Types of erosion: abrasion (is when the material carried by a glacier rubs against and it wears away the sides and floor of the valley) and plucking (results from glacial ice freezing onto solid rock, as the glacier moves away it pull with it large pieces of rock).
Corries /cirques/cwms: are deep, rounded hollows with a steep back wall and a rock basin.
Rock lip: rocks are left at the side of the tarn (corrie) making them deeper.
Arêtes: when two or more corries developed back to back or side to side, they erode. The land between them gets narrower until a knife ridged ridge called arête is formed.
Pyramidal peak/horn: where three or more corries cut backwards into the same mountain, a horn develops.
Glacial trough: is where the glacial will pass; generally is the route of an old river.
Truncated spurs: the glacial will pass through the glacial through removing all the interlocking spurs, forming a truncated spur.
Hanging valleys: between the adjacent truncated spurs are hanging valleys (arroyos que salen del costado del rio).
Ribbon lakes: is the result of erosion when a glacier over-deepens part of its valley, and then it full of water.
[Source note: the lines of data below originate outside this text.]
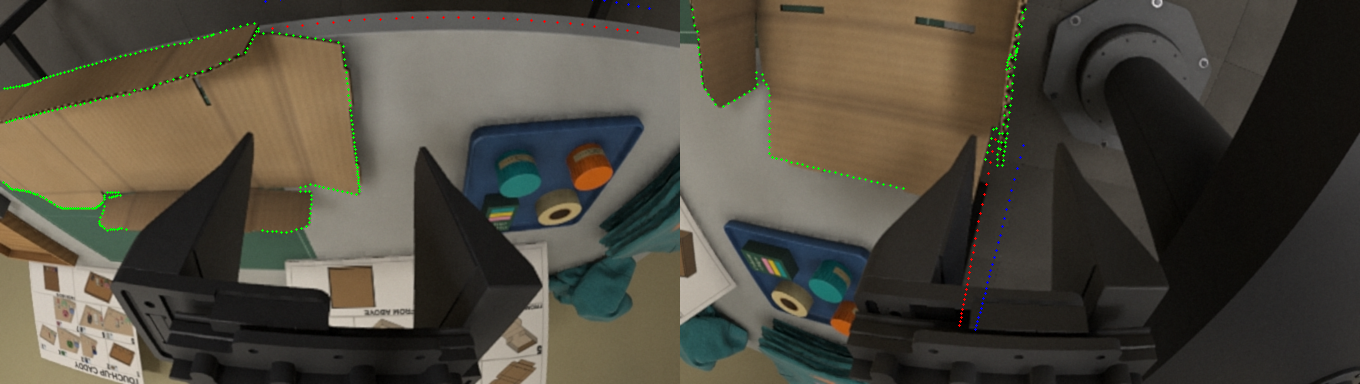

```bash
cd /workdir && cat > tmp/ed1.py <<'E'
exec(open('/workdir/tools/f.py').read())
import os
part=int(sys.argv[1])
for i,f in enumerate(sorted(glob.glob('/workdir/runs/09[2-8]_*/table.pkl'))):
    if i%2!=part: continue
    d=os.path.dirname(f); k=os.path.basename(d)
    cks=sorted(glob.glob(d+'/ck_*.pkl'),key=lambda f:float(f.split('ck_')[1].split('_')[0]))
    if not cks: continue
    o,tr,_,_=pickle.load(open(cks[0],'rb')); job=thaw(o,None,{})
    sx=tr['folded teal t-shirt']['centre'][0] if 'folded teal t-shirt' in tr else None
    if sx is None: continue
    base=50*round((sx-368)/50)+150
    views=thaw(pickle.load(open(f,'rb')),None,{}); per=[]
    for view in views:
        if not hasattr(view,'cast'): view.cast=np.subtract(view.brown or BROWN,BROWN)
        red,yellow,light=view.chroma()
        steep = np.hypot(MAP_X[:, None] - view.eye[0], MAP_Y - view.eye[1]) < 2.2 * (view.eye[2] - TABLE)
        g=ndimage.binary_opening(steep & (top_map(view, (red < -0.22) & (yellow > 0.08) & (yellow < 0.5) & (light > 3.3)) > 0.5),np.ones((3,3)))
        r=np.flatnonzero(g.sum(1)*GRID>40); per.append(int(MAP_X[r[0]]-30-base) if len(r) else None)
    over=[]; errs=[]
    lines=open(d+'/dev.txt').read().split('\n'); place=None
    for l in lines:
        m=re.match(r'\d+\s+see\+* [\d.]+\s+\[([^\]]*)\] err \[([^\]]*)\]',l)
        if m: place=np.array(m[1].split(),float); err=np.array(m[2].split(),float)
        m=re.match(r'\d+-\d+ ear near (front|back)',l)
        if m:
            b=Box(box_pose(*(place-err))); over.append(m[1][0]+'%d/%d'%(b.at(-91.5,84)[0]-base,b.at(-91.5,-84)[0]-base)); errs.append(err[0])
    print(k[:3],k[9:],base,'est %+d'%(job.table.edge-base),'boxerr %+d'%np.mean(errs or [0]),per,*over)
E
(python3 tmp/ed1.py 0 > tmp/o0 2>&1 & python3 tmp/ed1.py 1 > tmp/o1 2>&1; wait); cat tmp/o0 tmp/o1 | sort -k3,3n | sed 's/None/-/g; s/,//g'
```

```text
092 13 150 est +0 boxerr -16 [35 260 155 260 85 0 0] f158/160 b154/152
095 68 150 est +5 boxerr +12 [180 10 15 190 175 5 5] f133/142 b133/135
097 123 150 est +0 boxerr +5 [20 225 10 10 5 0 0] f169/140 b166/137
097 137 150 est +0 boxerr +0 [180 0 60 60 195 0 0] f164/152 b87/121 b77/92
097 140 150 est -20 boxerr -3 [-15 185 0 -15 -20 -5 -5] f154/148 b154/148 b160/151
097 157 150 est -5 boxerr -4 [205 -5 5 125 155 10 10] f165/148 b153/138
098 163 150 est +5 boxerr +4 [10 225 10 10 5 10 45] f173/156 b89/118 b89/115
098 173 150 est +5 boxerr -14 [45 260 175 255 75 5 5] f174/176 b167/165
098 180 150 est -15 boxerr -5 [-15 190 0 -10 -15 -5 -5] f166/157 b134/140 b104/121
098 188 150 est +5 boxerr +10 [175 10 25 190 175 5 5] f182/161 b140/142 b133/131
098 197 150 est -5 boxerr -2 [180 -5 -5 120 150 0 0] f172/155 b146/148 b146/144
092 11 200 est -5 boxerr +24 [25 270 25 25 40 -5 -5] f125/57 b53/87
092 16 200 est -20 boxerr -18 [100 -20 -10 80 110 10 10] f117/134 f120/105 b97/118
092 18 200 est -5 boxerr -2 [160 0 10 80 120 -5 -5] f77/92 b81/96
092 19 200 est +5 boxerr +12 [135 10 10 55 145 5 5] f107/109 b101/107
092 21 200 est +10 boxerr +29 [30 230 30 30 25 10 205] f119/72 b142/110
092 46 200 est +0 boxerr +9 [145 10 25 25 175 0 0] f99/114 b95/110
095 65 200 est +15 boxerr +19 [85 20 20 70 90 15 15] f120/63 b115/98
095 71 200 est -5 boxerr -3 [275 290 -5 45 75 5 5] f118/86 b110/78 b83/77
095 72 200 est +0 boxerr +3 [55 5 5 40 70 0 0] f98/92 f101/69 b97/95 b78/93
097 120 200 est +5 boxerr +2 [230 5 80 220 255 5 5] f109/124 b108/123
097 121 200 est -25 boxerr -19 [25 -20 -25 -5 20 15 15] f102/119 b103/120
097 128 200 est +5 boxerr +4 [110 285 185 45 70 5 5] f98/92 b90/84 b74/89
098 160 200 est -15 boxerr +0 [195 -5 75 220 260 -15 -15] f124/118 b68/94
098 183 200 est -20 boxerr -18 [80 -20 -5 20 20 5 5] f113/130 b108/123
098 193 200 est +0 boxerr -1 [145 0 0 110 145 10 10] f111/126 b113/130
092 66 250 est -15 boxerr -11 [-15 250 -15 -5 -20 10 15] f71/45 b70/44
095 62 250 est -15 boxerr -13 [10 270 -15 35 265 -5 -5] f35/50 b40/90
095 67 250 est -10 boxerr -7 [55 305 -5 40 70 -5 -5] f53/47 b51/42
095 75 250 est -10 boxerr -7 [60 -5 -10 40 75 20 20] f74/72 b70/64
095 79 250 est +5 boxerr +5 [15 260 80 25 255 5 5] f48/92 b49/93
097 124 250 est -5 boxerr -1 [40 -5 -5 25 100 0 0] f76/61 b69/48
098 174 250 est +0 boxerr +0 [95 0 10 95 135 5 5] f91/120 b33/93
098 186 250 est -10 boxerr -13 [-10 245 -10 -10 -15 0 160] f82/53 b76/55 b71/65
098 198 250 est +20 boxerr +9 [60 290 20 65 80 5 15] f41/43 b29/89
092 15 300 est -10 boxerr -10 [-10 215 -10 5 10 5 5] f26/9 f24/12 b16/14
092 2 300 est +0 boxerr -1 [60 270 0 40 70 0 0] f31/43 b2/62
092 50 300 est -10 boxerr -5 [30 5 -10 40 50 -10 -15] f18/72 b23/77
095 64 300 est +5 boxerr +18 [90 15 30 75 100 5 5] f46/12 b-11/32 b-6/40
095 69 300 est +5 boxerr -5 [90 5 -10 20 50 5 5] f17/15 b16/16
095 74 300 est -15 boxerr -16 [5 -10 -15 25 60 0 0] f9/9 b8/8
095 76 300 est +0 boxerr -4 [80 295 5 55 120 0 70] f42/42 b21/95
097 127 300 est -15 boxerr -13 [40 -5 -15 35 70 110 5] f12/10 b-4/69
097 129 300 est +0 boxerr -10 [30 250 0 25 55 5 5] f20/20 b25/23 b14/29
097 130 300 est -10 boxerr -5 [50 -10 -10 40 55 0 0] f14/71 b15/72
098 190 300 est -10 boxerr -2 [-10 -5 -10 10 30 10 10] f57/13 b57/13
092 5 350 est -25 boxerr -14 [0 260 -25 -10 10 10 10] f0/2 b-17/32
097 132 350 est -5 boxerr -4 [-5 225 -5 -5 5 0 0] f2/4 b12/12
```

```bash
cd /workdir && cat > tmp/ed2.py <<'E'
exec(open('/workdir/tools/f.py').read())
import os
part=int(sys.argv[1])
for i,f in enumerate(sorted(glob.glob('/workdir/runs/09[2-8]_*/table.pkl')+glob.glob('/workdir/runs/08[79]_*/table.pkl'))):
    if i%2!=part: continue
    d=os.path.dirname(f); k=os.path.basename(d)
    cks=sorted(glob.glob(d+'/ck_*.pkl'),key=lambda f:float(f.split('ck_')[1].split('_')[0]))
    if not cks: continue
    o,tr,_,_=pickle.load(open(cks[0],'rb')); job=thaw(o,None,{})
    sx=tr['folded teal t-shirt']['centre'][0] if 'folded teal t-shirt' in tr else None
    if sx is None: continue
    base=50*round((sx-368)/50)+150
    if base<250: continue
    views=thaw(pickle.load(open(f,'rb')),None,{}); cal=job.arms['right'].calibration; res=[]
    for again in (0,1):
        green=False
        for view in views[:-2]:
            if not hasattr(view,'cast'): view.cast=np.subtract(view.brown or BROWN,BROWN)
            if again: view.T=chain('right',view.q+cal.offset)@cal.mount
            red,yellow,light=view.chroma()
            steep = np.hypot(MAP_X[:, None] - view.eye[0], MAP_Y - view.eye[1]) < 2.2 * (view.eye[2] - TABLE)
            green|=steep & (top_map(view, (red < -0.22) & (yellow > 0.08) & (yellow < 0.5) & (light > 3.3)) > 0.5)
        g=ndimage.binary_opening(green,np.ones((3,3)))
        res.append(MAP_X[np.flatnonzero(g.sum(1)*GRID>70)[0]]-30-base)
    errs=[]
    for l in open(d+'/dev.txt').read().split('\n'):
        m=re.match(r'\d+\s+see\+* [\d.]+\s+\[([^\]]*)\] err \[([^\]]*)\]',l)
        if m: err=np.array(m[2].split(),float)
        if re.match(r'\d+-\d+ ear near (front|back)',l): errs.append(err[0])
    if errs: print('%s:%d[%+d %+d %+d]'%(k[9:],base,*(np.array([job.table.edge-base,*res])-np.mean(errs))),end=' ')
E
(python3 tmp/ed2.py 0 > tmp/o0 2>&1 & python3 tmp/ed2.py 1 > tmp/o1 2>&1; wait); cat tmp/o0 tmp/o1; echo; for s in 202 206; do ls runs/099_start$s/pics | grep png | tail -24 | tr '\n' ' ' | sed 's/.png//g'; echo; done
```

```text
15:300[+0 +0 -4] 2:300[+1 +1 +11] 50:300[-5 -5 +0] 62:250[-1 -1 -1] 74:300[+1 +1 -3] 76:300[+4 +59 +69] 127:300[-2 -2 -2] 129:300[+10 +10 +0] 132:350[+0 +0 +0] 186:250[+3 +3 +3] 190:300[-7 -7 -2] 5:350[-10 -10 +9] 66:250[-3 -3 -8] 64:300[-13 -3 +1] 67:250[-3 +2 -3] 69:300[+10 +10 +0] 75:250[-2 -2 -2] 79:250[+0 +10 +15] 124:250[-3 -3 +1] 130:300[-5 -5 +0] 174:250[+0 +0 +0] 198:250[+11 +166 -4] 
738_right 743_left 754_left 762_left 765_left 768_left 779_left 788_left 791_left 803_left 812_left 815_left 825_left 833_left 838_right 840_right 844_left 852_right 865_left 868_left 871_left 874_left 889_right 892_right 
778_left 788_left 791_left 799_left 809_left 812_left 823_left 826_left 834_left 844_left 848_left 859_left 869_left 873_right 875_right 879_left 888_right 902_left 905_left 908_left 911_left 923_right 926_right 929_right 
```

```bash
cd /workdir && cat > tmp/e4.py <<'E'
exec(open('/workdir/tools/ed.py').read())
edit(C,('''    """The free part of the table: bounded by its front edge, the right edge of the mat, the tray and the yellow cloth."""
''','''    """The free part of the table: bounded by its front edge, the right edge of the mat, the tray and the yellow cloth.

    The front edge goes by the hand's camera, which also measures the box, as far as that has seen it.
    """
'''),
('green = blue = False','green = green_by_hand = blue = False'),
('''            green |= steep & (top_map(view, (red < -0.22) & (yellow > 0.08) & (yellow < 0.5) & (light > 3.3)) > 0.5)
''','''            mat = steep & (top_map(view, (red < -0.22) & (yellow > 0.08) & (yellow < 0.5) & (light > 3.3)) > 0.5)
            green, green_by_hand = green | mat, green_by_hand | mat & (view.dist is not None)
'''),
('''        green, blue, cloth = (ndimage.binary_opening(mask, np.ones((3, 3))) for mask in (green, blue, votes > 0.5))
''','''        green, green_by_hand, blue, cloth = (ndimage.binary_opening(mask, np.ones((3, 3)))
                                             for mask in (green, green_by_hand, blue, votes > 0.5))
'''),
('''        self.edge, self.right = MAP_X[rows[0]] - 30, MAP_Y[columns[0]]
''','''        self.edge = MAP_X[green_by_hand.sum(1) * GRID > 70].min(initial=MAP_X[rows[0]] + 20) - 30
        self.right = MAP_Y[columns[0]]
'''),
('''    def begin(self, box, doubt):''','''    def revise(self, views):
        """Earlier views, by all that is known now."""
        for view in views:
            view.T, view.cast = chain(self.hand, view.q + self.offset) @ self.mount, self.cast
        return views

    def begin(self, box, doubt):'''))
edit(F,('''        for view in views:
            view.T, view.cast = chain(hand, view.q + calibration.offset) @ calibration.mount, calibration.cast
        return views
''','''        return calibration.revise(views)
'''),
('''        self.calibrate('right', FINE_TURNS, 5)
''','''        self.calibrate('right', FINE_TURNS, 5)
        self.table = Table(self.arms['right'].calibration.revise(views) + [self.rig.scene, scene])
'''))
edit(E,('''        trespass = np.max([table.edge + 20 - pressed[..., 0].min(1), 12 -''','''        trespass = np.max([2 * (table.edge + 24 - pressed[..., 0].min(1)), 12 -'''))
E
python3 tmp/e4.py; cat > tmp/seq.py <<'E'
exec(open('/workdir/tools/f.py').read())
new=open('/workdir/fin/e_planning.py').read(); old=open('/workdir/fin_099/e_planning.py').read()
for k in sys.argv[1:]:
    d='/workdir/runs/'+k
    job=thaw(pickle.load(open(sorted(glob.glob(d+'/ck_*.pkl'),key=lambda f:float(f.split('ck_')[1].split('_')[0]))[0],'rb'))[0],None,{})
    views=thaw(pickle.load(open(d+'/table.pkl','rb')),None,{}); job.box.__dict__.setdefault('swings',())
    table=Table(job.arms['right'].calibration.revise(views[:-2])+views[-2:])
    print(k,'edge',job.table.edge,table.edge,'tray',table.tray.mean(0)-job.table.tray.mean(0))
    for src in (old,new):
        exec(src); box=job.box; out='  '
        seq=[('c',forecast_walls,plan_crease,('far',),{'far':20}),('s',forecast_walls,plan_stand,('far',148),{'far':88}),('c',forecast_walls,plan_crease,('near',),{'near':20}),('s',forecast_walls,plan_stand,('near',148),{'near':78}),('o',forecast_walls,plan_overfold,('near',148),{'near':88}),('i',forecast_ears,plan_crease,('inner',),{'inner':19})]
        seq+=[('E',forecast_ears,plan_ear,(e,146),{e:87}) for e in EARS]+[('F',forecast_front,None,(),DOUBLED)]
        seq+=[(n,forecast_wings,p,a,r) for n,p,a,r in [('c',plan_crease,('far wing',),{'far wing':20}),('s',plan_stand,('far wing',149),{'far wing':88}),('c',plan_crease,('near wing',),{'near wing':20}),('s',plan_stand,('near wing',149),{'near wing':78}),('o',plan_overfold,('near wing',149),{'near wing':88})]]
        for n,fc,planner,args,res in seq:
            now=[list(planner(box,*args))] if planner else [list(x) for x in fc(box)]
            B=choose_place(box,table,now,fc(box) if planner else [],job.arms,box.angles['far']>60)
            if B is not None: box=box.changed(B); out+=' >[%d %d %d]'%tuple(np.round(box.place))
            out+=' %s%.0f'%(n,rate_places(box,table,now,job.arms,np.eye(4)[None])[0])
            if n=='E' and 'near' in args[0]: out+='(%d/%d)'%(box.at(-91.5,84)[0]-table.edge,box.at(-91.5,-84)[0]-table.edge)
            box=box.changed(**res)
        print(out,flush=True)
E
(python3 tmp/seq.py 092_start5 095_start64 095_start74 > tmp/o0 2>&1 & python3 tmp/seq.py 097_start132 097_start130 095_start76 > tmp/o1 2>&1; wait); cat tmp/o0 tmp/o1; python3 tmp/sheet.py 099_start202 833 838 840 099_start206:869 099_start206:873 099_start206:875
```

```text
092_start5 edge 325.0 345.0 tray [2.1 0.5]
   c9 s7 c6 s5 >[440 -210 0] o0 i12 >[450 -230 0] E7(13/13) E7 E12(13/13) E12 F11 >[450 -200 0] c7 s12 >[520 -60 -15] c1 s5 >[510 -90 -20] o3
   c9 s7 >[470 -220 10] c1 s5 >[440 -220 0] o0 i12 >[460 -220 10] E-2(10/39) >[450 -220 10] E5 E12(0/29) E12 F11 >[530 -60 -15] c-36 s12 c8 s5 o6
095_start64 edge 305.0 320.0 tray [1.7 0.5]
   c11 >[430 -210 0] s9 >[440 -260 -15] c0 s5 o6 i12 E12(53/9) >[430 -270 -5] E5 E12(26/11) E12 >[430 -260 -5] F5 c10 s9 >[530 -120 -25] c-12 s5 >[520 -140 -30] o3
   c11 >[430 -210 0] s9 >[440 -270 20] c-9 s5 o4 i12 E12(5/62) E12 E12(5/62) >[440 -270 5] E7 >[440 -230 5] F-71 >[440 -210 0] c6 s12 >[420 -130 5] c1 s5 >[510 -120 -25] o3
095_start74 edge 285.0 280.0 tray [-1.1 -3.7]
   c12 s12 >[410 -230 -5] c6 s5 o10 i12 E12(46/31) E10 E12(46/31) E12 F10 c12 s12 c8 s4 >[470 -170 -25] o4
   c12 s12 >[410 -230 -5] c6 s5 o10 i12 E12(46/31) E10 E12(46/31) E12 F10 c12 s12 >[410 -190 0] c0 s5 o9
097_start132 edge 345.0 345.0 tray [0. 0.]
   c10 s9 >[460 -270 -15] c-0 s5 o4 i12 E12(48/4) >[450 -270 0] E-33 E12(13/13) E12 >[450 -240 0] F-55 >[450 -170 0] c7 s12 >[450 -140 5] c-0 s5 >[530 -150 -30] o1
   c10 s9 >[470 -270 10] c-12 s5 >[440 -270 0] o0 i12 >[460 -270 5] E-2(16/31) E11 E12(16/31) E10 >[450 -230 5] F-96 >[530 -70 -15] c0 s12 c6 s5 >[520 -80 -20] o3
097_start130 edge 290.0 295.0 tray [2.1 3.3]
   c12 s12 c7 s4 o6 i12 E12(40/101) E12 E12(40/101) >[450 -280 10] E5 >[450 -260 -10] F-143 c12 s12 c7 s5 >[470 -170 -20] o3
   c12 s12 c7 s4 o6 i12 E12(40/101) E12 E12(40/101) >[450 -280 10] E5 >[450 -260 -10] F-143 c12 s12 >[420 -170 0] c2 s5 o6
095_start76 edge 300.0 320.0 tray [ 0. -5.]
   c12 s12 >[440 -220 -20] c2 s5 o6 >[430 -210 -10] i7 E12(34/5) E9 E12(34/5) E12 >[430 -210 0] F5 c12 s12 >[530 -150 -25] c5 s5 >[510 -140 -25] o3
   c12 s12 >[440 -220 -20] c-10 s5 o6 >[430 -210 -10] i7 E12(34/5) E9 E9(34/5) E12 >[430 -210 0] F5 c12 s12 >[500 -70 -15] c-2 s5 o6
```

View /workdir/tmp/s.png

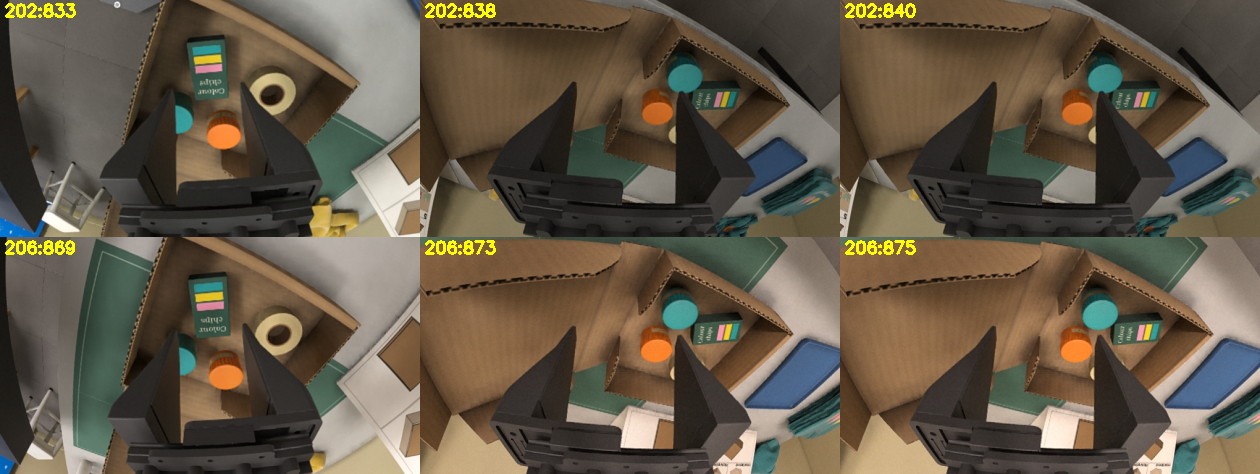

Moraine: is material, wich is transported and later deposited by a glacier. They are 5 types of moraines: lateral moraine (material derived and is carried at the sides of the glacier), medial moraine (is found in the center of the glacier), ground moraine (is material dragged in the glacial floor, it is call till or boulder clay), terminal moraine (material deposited at the end of a glacier) and finally the recessional moraine (material deposited behind, and parallel to, the terminal moraine).